Oknum Kades Baturaden Batujaya Lakukan Tebar Fitnah Kepada Awak Media Menyerobot Lahan Sawah.
Tebar fitnah oknum kades tidak tanggung-tanggung dan sangat serius,hingga memakai jasa hukum Advokat atau Pengacara (SK) yang berkantor di Karawang, untung saja
Tindakan dan perbuatan oknum kades Baturaden sangat berpotensi telah menyebarkan perkataan bohong, berita palsu,atau tuduhan tanpa dasar kebenaran dan dengan di sengaja.
Tujuan perbuatan oknum kades Baturaden,"Patut diduga adalah untuk merusak,menjatuhkan martabat,nama baik mencemarkan kehormatan seseorang dan menimbulkan kebencian,memicu perpecahan terhadap seseorangatau kelompok. Ujar Sy
Fitnah atau berita bohong yang di lakukan oknum kades dan disebarkan lewat somasi berdampak buruk,merusak reputasi, menghancurkan nama baik dan karier korban secara permanen. Ungkap korban inisial Sy.
Lanjut korban (Sy),Tak sengaja ketika korban berangkat mau melihat kegiatan turab di wilayah dusun medanjaya banyak orang sedang berkumpul, ketika saya tanya wah rame rame seperti ini ada apa sih ?,salah seorang warga mengatakan mau ada pematokan sawah. Sebagai awak media mengikuti yang warga lakukan sesuai tugas serta pungsi awak media untuk bahan pemberitaan. Tutur Sy
Sebagai awak media tidak ikut campur dengan aktivitas dan urusan terkait lahan,awak media mencari, mengolah mengumpulkan, dan menyebarkan informasi atau berita kepada masarakat luas,melalui berbagai saluran seperti televisi, radio, surat kabar, maupun media online.

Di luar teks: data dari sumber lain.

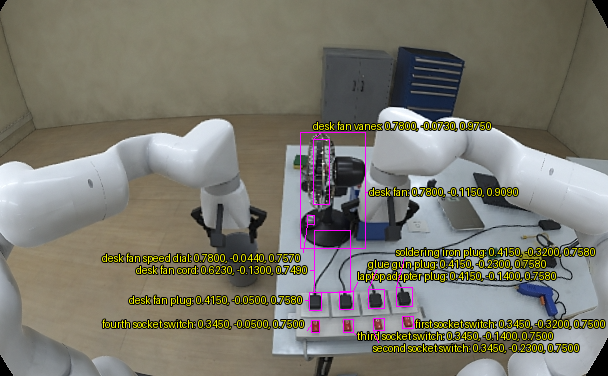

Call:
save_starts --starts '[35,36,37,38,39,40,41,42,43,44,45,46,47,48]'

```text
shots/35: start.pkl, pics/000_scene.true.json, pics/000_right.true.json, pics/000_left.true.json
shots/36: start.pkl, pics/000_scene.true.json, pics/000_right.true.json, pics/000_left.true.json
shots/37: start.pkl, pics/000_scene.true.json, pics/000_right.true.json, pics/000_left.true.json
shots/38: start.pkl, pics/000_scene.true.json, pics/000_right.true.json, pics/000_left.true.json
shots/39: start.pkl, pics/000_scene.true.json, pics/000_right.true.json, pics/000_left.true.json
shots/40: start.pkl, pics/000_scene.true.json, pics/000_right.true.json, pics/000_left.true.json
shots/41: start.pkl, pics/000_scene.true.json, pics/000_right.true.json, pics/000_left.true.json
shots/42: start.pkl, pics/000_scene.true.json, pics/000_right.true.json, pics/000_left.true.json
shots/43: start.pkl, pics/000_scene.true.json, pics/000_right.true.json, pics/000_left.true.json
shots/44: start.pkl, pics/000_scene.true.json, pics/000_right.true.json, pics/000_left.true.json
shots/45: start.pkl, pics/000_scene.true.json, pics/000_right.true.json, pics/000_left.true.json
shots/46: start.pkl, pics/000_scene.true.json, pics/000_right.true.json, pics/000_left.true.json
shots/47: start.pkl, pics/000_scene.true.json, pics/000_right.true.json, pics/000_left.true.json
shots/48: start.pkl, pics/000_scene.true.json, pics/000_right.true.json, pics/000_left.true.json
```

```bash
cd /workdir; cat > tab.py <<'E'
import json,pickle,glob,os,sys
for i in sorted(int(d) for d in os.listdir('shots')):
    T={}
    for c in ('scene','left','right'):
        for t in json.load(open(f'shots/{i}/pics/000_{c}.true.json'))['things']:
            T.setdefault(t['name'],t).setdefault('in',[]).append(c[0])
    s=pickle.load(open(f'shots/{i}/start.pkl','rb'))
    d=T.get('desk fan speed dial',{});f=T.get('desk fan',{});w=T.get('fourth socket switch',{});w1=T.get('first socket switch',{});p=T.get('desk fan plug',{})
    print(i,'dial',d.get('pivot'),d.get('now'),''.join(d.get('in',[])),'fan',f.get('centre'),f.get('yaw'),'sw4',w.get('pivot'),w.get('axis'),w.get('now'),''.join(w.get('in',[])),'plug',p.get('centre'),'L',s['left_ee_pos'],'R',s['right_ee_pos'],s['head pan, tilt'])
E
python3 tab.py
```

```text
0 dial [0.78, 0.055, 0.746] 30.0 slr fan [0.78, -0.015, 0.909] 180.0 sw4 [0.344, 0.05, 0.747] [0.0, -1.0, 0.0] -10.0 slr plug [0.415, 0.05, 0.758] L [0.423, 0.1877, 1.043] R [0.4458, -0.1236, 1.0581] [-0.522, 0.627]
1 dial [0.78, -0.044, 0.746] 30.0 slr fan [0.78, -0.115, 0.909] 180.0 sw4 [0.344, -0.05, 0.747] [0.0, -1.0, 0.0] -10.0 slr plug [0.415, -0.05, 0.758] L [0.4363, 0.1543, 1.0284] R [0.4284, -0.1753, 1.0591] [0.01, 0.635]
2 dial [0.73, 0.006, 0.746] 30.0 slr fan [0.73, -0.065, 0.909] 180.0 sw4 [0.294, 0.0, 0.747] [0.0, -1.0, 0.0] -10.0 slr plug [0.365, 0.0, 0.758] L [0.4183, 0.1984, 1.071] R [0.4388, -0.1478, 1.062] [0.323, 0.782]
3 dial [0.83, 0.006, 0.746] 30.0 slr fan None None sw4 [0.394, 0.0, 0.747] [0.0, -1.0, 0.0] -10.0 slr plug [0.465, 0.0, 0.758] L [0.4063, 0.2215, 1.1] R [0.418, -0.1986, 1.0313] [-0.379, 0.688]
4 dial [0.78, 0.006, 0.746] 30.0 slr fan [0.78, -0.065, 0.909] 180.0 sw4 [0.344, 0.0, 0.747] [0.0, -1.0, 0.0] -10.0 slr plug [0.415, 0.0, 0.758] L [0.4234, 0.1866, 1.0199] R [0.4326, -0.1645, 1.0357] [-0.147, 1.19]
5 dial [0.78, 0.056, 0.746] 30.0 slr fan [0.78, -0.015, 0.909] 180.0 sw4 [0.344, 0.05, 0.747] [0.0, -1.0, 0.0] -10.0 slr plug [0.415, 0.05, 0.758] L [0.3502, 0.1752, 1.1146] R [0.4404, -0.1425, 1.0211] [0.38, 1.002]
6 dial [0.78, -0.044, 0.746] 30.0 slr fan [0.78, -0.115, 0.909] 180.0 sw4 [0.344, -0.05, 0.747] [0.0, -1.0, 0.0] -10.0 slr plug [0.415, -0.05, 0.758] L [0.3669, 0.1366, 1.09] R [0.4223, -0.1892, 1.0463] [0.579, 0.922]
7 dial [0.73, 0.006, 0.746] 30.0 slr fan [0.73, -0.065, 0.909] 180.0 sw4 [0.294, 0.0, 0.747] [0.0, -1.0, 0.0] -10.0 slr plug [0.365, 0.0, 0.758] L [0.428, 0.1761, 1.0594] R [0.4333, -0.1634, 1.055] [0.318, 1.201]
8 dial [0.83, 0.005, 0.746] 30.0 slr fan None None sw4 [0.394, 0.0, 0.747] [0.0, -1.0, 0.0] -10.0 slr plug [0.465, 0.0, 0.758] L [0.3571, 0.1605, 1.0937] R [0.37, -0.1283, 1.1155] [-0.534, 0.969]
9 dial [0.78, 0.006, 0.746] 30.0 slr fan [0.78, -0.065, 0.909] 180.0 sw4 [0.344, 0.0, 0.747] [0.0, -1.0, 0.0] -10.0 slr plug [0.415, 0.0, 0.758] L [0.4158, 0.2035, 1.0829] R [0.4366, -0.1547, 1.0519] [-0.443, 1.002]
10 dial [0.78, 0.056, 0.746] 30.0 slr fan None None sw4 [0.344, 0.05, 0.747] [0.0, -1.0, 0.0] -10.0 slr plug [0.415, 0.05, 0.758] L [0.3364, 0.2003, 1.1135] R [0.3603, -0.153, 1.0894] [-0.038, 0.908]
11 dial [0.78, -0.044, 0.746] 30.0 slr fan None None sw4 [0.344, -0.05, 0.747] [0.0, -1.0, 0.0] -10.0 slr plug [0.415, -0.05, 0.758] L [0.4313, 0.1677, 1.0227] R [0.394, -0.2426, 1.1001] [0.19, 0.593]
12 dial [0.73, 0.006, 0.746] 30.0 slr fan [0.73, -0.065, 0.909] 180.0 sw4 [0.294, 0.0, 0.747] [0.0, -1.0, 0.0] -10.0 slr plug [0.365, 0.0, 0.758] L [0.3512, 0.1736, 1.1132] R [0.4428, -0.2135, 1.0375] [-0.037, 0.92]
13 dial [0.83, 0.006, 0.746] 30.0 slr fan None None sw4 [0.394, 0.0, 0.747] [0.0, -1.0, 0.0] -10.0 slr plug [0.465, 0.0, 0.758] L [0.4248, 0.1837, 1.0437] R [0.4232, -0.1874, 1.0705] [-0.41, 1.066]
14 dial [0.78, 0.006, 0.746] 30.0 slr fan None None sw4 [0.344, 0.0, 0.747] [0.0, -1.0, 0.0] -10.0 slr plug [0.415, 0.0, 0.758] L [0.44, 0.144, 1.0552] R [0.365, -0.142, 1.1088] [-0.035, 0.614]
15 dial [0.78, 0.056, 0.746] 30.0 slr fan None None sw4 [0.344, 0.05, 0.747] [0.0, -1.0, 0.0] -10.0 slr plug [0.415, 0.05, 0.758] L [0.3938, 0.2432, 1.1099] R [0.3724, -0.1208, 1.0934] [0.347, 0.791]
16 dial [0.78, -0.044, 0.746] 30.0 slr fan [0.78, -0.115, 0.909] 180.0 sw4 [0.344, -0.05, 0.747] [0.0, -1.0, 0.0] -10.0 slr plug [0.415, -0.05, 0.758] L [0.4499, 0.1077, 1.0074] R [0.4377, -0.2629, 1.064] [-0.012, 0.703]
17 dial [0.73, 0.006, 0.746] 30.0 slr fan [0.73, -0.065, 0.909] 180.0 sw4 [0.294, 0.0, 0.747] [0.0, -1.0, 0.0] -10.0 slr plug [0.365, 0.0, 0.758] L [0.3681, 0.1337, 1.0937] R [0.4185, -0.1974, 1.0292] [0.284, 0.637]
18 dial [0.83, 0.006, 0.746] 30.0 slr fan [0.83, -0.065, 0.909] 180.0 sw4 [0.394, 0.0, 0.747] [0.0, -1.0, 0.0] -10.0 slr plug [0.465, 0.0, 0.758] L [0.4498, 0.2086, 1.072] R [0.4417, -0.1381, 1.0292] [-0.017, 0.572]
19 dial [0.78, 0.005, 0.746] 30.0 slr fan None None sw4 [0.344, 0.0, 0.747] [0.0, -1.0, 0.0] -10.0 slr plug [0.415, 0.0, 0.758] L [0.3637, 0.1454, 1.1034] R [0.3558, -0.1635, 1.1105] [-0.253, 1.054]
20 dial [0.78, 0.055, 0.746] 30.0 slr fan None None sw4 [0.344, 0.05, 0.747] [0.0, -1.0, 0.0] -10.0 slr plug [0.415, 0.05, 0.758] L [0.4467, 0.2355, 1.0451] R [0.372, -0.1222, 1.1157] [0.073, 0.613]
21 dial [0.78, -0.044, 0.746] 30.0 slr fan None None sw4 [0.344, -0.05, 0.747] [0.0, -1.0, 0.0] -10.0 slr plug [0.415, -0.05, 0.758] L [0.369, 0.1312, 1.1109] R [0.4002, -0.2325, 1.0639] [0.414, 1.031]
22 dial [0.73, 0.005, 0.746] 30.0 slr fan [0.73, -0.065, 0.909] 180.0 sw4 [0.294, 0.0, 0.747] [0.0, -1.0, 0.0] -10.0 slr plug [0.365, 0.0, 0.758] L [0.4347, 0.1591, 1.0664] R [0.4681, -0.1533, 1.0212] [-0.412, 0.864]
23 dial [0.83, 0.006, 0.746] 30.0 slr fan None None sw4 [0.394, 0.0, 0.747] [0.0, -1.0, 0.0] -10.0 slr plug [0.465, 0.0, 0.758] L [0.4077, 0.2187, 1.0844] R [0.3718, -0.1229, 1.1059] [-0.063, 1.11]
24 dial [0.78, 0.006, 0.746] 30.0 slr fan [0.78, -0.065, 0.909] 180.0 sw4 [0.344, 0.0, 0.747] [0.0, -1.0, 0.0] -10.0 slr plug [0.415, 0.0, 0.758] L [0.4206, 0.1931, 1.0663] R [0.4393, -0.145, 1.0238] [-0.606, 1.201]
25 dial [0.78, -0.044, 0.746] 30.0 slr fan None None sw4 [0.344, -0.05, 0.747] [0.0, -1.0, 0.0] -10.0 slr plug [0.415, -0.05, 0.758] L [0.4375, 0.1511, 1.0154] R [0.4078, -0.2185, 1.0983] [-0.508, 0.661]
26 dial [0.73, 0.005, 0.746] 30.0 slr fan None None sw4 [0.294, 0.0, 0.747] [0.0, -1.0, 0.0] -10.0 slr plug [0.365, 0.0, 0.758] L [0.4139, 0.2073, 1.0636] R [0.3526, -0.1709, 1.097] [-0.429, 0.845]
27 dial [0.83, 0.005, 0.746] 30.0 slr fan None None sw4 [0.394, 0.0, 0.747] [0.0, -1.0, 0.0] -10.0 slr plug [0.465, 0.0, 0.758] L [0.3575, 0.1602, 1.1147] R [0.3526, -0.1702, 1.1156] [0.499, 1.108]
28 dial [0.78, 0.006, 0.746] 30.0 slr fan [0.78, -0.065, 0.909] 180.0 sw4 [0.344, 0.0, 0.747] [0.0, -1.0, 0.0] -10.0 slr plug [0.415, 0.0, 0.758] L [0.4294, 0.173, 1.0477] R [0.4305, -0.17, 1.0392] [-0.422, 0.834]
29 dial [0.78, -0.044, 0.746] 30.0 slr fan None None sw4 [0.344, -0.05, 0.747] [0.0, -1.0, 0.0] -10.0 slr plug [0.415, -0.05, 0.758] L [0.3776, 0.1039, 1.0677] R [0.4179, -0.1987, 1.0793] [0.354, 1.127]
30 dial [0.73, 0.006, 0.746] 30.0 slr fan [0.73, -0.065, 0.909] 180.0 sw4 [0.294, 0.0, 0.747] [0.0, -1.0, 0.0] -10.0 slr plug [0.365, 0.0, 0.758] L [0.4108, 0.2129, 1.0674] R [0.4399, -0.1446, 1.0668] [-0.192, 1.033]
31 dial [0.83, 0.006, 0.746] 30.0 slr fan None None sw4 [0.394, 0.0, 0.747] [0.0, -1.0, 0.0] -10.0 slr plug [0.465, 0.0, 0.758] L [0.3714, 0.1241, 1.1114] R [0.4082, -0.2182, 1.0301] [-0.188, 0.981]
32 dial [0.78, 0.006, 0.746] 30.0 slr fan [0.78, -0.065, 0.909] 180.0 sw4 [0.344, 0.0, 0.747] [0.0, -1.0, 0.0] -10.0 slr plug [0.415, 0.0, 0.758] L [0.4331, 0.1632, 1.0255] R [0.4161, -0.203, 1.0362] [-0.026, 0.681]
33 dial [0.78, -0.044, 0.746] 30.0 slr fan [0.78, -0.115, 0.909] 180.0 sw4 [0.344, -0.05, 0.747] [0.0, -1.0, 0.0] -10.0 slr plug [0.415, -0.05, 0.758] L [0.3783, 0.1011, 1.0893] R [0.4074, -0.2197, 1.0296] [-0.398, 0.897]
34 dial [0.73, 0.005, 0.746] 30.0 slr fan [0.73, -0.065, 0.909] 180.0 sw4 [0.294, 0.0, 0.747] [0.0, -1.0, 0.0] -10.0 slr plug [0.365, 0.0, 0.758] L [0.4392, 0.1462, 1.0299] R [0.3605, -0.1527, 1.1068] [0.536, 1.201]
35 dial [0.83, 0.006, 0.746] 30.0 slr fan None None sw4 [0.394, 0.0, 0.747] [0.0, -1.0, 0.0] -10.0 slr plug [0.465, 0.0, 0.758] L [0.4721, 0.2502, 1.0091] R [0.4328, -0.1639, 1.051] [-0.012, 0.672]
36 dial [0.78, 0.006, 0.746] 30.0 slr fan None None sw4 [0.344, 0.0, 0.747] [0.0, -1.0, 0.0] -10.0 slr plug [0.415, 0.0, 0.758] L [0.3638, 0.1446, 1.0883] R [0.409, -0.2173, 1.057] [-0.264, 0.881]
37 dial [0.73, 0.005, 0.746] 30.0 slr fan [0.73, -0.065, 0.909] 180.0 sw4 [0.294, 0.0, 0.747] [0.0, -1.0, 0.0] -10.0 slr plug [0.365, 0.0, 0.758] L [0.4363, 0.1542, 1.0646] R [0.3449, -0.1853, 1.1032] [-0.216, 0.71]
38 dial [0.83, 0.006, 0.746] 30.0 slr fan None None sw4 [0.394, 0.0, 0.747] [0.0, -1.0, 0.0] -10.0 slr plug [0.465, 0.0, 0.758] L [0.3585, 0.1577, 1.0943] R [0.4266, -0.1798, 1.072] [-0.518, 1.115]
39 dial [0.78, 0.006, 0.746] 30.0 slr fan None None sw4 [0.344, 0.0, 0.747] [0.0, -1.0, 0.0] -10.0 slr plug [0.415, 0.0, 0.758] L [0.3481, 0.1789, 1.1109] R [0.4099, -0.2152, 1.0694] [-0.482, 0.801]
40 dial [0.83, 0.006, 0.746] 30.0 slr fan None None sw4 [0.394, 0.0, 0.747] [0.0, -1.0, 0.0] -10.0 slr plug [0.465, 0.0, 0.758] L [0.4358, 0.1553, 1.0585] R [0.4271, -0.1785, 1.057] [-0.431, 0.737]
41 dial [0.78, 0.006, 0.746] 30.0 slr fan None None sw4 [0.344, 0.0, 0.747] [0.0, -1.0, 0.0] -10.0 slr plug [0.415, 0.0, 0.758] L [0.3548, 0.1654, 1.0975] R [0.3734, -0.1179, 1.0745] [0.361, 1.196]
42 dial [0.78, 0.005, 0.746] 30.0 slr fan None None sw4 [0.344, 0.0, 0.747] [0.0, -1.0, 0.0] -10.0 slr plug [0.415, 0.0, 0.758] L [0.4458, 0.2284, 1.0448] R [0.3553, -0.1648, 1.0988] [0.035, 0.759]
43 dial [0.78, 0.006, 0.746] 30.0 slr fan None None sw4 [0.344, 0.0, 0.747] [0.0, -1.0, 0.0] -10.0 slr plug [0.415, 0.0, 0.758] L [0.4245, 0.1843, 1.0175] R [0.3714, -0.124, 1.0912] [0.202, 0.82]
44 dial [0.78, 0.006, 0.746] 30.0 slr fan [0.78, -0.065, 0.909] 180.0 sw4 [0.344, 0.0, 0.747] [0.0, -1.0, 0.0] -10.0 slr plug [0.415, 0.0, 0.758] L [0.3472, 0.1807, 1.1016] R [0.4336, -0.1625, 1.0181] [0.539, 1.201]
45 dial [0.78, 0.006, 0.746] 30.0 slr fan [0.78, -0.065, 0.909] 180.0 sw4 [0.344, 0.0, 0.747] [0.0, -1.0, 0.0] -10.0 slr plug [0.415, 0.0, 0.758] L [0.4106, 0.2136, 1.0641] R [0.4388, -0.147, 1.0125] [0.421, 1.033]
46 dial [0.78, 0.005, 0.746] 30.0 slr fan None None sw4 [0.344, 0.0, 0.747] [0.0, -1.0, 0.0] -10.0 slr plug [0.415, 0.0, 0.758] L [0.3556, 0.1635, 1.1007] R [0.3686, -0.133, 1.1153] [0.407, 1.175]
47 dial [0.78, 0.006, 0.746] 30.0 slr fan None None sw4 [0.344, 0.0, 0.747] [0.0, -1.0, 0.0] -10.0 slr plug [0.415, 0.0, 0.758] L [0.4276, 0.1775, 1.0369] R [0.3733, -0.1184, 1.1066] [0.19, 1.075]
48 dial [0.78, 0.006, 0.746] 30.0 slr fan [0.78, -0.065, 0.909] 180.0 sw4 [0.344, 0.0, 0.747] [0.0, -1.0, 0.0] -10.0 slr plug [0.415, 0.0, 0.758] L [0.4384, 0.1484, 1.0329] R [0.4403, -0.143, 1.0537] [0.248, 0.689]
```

Dilokasi yang dijadikan objek Fitnah oleh oknum kepala desa,ada warga yang cuma melihat duduk sendirian,kaki orang tersebut terluka,dirinya cuma memperhatikan saja karena tidak mungkin menenggelamkan kaki lukanya itu kedalam lumpur sawah, tetapi dituduh seperti saya telah menyerobot.'Kaki Sanin Takol luka,dia kan cuma melihat saja juga dituding,Di Fitnah Menyerobot dan saya punya fakta videonya sebagai bukti. Tegas Sy
Perlakuan oknum Kades Baturaden menurut Sy bukanlah sekedar Fitnah kepada wartawan,hal ini juga merupakan diskriminasi kepada wargannya adalah perlakuan beda.
Begitupun terhadap profesi pembatasan, dan pengucilan yang merugikan jurnalis saat menjalankan tugas. Pelaku juga dapat menghadapi sorotan etik atau hukum terkait pelanggaran kebebasan pers.
Sebagai masyarakat yang ta'at dan sadar hukum segera akan melaporkan kejadian ini kepada pihak APH, Pemda dan berharap agar oknum kades menerima konsekuensi Sanksi Sosial dan Hukum,Undang undang informasi dan Transaksi Elektronik (UU ITE). Dijerat pencemaran nama baik,dan di Non Aktifkan sebagai kepala desa sesuai UU Desa.
Bukan ingin menyerang privasi seseorang,"Tetapi segala sesuatu yang memiliki permulaan dan penghabisan, jadi harusnya oknum kades introspeksi,"sebelumnya menjadi kades tinggal dirumah orang tuanya di paviliun,kini hidup oknum kades sudah berkecukupan,punya rumah mewah, kendaraan mewah dan tanah luas. Belum lagi isi saldo di rekeningnya,harusnya lebih mengayomi masyarakatnya bukan mendiskriminasi apalagi menebar fitnah.
Pokoknya dari awal desa ini berdiri,belum ada satupun seorang kepala desa Baturaden yang hidupnya semewah kades RK,walaupun gajih atau honor kades 2 hingga 3,5 juta rupiah.
Penghasilan Tetap (Siltap) kepala desa pada tahun 2026 diatur sebesar minimal Rp.2.426.000 hingga sekitar Rp. 3.500.000 per bulan.
Kepala desa wajib melaporkan Laporan Harta Kekayaan Penyelenggara Negara (LHKPN),karena dikategorikan sebagai penyelenggara negara berdasarkan regulasiKPK dan perluasan aturan penegak integritas di tingkat desa sejak tahun 2024. Tutup (Sy) Jum'at 14 Agustus 2026.